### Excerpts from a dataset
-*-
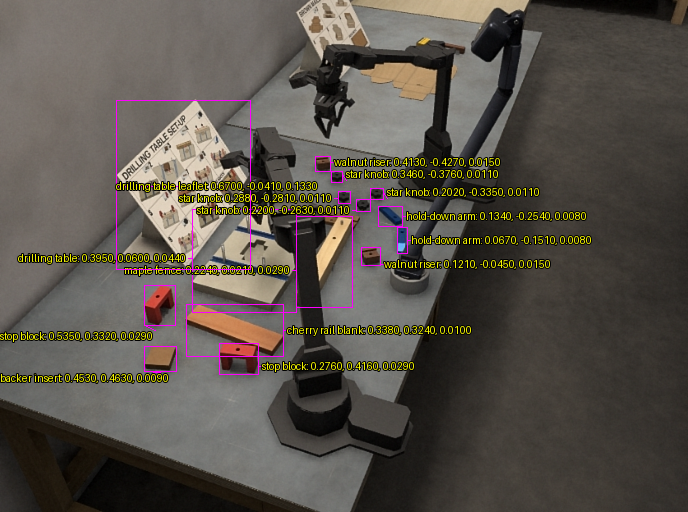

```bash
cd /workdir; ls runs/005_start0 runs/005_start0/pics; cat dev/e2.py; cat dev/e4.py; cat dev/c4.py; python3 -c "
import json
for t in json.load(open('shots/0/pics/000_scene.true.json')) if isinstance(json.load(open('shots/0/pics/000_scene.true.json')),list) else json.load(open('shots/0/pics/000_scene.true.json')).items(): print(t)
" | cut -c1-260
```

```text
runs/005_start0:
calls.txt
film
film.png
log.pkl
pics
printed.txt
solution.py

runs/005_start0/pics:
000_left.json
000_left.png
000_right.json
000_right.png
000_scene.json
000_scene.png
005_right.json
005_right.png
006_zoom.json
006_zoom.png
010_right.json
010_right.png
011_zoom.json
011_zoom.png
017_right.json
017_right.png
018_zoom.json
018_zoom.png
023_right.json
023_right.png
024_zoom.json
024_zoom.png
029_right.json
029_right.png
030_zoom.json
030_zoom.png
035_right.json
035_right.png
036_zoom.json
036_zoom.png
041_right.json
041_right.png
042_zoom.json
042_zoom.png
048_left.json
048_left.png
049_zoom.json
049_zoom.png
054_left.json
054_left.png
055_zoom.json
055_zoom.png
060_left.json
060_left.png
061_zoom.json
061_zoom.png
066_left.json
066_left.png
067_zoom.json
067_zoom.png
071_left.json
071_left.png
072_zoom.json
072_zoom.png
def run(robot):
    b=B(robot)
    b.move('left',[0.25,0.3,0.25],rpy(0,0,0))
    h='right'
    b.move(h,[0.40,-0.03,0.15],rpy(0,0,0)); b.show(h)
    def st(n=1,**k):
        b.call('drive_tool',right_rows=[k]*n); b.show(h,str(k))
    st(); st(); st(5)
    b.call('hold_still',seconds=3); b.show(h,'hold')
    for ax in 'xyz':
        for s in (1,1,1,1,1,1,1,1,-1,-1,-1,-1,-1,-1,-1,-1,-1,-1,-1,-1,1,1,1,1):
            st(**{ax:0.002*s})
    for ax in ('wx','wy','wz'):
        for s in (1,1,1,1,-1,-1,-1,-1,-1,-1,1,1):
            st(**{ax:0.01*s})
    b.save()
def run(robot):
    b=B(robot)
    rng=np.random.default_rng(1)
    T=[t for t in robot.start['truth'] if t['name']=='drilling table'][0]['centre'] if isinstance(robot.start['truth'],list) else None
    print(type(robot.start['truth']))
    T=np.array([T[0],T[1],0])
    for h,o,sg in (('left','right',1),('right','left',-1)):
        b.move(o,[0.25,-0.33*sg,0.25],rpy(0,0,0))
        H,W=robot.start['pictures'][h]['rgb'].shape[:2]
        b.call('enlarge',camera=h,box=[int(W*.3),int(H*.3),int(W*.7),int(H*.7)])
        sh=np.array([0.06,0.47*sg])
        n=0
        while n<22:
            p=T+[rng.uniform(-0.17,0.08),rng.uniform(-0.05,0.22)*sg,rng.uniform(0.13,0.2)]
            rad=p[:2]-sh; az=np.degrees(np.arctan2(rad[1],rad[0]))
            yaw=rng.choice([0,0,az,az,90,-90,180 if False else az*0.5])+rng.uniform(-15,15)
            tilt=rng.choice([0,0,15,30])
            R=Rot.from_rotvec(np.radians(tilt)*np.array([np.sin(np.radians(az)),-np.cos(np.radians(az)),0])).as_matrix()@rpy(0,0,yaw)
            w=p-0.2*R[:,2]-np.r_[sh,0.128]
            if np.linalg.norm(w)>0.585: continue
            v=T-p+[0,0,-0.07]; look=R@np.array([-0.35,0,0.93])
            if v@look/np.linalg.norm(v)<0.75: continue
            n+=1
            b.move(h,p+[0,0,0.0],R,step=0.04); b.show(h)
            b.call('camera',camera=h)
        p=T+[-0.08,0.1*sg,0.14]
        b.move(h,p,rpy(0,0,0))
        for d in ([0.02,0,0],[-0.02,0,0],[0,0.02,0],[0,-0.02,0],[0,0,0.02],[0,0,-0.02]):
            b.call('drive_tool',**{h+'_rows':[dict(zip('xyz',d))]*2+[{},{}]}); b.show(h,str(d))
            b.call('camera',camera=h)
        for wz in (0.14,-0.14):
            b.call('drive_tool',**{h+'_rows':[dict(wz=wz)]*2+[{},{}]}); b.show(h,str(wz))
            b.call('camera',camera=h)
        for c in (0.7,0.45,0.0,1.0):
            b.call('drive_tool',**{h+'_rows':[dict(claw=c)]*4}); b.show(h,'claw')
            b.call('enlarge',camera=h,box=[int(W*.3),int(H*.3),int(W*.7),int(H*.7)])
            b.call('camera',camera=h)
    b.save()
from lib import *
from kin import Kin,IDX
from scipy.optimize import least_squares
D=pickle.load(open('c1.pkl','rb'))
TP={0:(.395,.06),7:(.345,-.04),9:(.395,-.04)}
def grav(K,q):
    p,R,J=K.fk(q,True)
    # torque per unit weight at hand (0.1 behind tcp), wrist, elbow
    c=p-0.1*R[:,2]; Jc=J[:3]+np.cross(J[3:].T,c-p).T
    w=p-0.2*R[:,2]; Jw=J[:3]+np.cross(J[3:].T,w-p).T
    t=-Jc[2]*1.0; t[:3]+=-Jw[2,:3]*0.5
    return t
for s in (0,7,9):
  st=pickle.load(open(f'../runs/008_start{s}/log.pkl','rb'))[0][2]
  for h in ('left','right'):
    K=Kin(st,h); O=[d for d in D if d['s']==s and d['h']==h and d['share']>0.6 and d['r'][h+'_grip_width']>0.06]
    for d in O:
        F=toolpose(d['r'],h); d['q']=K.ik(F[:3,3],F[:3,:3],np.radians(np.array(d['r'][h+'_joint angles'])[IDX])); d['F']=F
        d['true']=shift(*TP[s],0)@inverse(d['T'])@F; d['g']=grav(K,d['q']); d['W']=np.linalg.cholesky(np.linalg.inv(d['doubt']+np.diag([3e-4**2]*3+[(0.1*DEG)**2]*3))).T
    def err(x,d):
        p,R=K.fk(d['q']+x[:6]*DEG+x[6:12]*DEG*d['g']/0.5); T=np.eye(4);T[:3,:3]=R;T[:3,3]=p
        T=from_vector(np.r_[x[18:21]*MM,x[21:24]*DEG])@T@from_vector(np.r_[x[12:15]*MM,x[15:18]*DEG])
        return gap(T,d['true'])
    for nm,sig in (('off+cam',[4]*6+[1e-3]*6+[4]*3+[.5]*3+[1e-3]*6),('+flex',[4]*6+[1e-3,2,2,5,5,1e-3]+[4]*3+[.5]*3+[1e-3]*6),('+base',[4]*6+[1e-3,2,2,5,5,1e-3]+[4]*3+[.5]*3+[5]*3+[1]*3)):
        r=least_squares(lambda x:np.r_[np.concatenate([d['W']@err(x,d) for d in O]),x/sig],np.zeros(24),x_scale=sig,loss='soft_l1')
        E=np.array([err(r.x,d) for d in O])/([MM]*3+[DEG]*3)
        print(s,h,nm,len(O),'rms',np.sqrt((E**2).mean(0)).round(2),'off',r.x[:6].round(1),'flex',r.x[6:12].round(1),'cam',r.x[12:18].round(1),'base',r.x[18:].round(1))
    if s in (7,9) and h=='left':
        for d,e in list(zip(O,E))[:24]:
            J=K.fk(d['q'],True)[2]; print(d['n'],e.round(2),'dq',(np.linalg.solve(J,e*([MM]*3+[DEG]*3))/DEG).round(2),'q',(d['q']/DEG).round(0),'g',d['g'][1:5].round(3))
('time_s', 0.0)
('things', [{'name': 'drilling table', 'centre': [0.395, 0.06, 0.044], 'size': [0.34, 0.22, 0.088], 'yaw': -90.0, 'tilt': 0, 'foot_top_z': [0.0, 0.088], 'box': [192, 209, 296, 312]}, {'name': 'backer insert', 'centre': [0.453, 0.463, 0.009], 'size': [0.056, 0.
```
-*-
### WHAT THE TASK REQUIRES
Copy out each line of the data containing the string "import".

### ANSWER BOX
import json
from lib import *
from kin import Kin,IDX
from scipy.optimize import least_squares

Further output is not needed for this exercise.